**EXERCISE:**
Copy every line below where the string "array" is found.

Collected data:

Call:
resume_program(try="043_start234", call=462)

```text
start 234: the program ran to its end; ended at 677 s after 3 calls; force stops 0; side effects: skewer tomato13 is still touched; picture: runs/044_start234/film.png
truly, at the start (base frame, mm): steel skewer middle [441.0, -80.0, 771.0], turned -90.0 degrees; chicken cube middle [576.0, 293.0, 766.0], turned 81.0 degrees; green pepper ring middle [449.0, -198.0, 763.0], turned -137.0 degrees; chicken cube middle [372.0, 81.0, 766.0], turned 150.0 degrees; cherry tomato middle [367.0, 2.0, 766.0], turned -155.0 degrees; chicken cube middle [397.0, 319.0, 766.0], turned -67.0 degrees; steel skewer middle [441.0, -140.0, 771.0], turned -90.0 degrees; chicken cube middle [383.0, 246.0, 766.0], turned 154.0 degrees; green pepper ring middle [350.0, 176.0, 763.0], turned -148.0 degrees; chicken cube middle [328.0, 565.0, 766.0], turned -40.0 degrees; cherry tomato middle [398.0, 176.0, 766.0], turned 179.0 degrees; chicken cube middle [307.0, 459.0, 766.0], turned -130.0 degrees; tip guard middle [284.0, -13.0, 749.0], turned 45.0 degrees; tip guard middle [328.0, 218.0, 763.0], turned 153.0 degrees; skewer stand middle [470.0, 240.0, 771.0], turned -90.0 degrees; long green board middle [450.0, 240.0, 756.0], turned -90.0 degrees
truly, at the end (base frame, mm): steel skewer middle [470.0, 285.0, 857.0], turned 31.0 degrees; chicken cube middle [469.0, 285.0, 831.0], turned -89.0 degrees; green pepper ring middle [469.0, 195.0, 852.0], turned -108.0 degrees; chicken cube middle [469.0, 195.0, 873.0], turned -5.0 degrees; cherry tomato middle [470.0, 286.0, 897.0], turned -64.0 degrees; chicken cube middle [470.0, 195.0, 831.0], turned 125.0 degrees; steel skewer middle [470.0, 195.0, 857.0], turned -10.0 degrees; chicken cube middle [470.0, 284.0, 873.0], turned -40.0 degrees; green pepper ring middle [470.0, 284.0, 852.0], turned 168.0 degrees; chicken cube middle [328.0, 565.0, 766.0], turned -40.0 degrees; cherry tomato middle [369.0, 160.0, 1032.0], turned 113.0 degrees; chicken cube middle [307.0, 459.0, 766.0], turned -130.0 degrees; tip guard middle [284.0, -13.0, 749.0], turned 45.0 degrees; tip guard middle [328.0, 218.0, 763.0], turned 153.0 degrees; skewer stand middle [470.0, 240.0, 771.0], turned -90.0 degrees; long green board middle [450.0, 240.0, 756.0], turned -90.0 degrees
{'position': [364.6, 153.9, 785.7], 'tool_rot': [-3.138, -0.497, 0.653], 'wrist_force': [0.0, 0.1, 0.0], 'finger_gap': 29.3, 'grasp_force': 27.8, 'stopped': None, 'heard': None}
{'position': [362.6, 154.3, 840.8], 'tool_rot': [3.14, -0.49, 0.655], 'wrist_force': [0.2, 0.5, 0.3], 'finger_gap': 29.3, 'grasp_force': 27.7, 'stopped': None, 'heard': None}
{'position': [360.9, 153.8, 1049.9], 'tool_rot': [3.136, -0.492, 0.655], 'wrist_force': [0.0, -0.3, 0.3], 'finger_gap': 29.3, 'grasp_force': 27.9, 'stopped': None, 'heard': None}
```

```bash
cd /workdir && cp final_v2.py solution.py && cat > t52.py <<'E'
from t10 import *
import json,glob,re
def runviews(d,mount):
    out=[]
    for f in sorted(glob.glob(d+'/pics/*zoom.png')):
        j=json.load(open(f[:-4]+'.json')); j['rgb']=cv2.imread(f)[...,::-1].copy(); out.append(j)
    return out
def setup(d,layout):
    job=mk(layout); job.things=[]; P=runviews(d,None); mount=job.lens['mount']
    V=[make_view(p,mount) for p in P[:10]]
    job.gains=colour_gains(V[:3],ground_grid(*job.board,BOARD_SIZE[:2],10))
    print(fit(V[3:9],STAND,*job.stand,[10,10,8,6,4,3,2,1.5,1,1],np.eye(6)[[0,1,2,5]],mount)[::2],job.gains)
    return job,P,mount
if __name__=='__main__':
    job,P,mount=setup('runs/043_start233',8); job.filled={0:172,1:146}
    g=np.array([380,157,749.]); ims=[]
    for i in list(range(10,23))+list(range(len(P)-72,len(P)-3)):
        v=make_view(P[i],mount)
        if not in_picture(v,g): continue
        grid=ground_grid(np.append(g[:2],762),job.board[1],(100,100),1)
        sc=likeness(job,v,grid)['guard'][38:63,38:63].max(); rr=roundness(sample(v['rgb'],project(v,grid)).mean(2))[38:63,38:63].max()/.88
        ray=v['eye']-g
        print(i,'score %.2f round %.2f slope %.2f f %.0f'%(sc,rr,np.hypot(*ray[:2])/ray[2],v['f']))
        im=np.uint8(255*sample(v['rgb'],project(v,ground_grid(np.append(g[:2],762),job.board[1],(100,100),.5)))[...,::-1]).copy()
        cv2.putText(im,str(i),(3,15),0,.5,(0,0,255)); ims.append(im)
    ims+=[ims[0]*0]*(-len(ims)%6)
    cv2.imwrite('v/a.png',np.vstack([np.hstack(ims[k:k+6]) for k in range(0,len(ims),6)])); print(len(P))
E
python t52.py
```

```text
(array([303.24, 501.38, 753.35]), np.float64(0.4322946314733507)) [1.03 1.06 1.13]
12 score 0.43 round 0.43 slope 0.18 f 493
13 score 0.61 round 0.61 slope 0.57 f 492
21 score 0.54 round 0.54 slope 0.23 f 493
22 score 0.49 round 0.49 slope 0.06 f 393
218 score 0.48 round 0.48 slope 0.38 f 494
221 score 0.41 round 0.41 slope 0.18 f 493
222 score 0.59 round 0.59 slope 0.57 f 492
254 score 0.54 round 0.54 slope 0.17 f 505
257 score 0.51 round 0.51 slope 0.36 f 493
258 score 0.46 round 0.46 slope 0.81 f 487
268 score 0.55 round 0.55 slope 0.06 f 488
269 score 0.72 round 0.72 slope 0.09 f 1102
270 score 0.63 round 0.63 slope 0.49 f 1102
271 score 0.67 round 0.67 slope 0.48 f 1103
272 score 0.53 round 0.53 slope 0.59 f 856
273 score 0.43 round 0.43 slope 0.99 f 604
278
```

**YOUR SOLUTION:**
    g=np.array([380,157,749.]); ims=[]
(array([303.24, 501.38, 753.35]), np.float64(0.4322946314733507)) [1.03 1.06 1.13]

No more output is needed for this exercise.